Es wirkt spielend leicht, wenn man die Profis auf dem Wasser sieht. Vom Kite gezogen, fahren sie wie auf Schienen durchs Wasser – mühelos, und lehnen sich locker und entspannt zurück. Wenn der Moment passt, heben sie ab und fliegen bis zu 10 Meter hoch. Dabei drehen sie sich ein paar Mal um die eigene Achse, landen sanft im Wasser und fahren unbeirrt weiter.
Das ist die perfekte Analogie zum Leben.
Die Meister fahren wie auf Schienen ihren Zielen und Wünschen entgehen, heben dazwischen zu Höhenflügen und waghalsigen Manövern ab, nur um danach den Weg weiterzugehen. Es ist beeindruckend und gleichfalls weckt es das Gefühl, dass man selbst so leben möchte. Zusätzlich strahlen diese Art zu leben und auch das Kitesurfen maximale Freiheit aus. Dazu kommen eine gigantische Verbundenheit und Koexistenz mit der Natur und überall schwingt Lebensfreude mit. Wer das erleben möchte, wird auf vielen Kitesurf-Hotspots der Welt fündig.
In meinen ersten Übungsstunden war ich trotz Unterstützung eines Kite-Lehrers maßlos überfordert. Häufiger krachte der Kite donnernd ins Wasser und es dauerte Minuten, bis er wieder in der Luft flog. Als der Drachen halbwegs unter Kontrolle schien, versuchte ich, das Board zu managen. Die ersten Versuche waren chancenlos auf der wässrigen Buckelpiste. Deshalb fuhr nicht mein Brett, sondern mein Körper durchs Wasser. Body dragging (Videolink) heißt das dann.
Da lernt man einen wichtigen Zusammenhang: Die Blickrichtung entscheidet, ob das Body dragging funktioniert. Als nach drei Tagen das Aufstehen auf das Board im Wasser etwas wackelig klappte und der Kite am Himmel flog, spürte ich Fortschritt und Vorankommen. Vermutlich war das so ähnlich, als ich vor vielen Jahren die ersten Schritte auf zwei Beinen machte.
Das Tolle nach den ersten Fehlversuchen ist, dass der Wasserwiderstand enorm sinkt, wenn man erst einmal fährt. Die Kraft des Windes haucht dem Fahrvergnügen gefühlt Lebensenergie ein.
Die ersten Kilometer auf dem Wasser
der Lagune in Kalpetiya in Sri Lanka fühlen sich lebendig und großartig an. Vor wenigen Tagen war undenkbar, was heute mit enormem Krafteinsatz halbwegs gelingt.
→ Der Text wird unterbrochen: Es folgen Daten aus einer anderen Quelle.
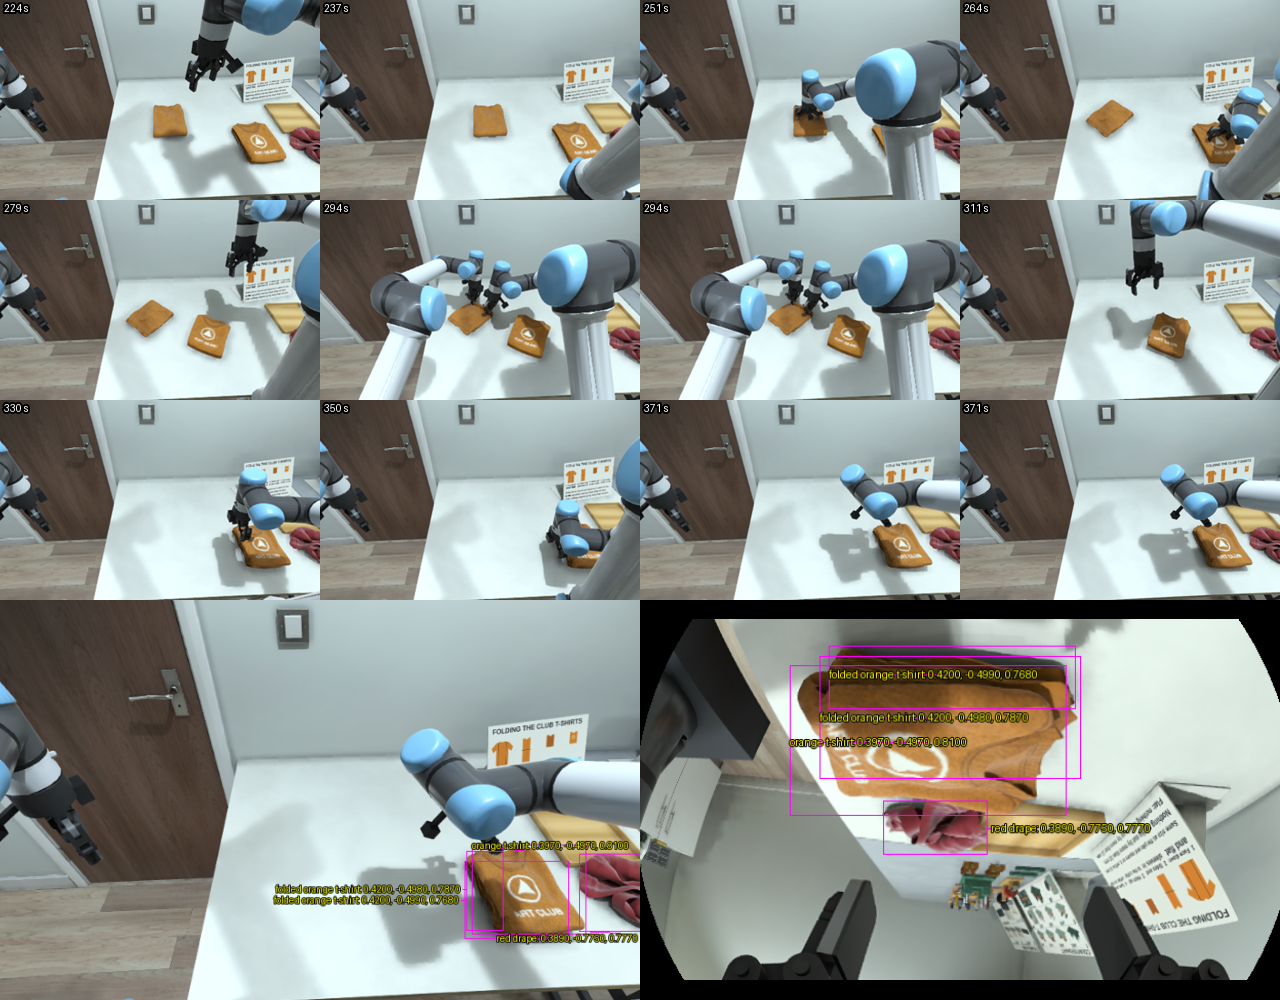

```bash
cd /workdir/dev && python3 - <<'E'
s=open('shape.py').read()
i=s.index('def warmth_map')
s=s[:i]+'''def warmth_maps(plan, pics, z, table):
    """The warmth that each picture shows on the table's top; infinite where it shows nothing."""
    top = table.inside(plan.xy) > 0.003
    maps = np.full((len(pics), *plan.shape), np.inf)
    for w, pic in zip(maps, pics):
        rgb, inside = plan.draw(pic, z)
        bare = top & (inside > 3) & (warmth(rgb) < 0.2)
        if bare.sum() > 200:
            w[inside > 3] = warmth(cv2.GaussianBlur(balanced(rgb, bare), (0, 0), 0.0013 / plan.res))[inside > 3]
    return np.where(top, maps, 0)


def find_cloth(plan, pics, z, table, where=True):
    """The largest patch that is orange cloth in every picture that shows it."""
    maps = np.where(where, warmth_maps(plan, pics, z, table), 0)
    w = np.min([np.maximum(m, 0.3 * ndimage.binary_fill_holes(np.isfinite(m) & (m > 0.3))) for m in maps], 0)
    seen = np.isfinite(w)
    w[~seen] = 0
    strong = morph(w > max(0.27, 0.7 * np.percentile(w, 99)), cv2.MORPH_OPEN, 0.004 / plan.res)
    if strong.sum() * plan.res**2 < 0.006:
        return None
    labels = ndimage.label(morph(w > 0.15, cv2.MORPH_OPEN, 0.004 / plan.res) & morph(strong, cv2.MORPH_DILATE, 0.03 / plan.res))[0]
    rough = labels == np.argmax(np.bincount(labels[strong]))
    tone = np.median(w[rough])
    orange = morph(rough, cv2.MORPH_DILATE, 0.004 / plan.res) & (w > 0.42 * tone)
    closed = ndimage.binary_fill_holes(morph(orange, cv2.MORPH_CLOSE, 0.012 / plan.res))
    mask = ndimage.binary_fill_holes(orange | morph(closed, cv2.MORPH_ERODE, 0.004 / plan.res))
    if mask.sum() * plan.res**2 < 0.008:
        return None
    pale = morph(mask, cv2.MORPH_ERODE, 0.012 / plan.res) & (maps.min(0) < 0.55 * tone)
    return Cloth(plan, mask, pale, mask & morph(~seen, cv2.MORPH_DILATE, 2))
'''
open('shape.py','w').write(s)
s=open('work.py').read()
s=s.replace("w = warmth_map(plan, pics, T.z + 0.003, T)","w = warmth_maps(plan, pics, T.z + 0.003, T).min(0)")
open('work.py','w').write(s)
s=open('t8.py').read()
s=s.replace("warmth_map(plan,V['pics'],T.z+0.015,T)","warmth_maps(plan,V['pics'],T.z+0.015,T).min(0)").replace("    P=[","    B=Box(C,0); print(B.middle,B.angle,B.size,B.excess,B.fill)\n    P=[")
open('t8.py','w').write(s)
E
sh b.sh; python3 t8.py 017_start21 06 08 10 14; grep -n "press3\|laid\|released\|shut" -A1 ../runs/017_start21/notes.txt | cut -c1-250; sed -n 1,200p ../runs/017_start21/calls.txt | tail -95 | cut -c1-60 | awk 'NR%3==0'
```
Am letzten Tag gab es zusätzlich Tipps vom Lehrer, die sich wie Lebenshinweise anfühlten.
- Du musst dahin schauen, wo du hinfahren möchtest.
- Dazu den Kite halbhoch auf 45 Grad halten.
- Die Hüfte strecken.
Die Hüfthaltung ist für einen guten Laufstil die gleiche und einige Minuten später spürte ich die Analogie zwischen Laufen an Land und Fahren auf dem Wasser. Wer die Hüfte streckt und sich nicht „bequem hinsetzt“, der kommt im Laufen schneller, leichter und gesünder voran. Das gilt auch beim Kiten. Es braucht Vertrauen in die Zugkraft des Drachen, die Hüfte zu strecken und sich damit nach hinten zu lehnen. Doch wer sich der Zugkraft des Kites und der Windenergie hingibt, der wird von den Naturkräften durchs Wasser gezogen. Es braucht kaum Muskelkraft, um vom Wind scheinbar mühelos durchs Wasser gezogen zu werden. Die Unebenheiten der Wellen gleicht man mit federnden Knien aus. Die unendliche Freiheit der Natur ist fühlbar.
Bis ich 10 Meter hoch abhebe und mich dabei locker-leicht drehe, werden vielleicht noch ein paar Leben vergehen. Was ich in sechs Tagen beim Kiten gelernt habe, ist schon jetzt von großem Wert. Naturgesetze gelten überall. Wer die Augen offenhält und seine Blickrichtung bewusst setzt, erkennt, wie diese Gesetze wirken, und dass eigenes Glück und Zufriedenheit entstehen.
Deine praktische Übung:
Lege zwei Wochen fest, in denen du eine neue Sportart ausprobierst. Dabei erkenne und beantworte dir:
- Wann funktionieren die Abläufe/Aufgaben besser?
- Was sagt dir die Herangehensweise über dich aus? Was kannst du für deinen Job und Alltag daraus ableiten?
- Erkennst du in deinen Ausreden, wie du dir Wachstum und Glück verwehrst?
- Wie fühlst du dich außerhalb der Komfortzone?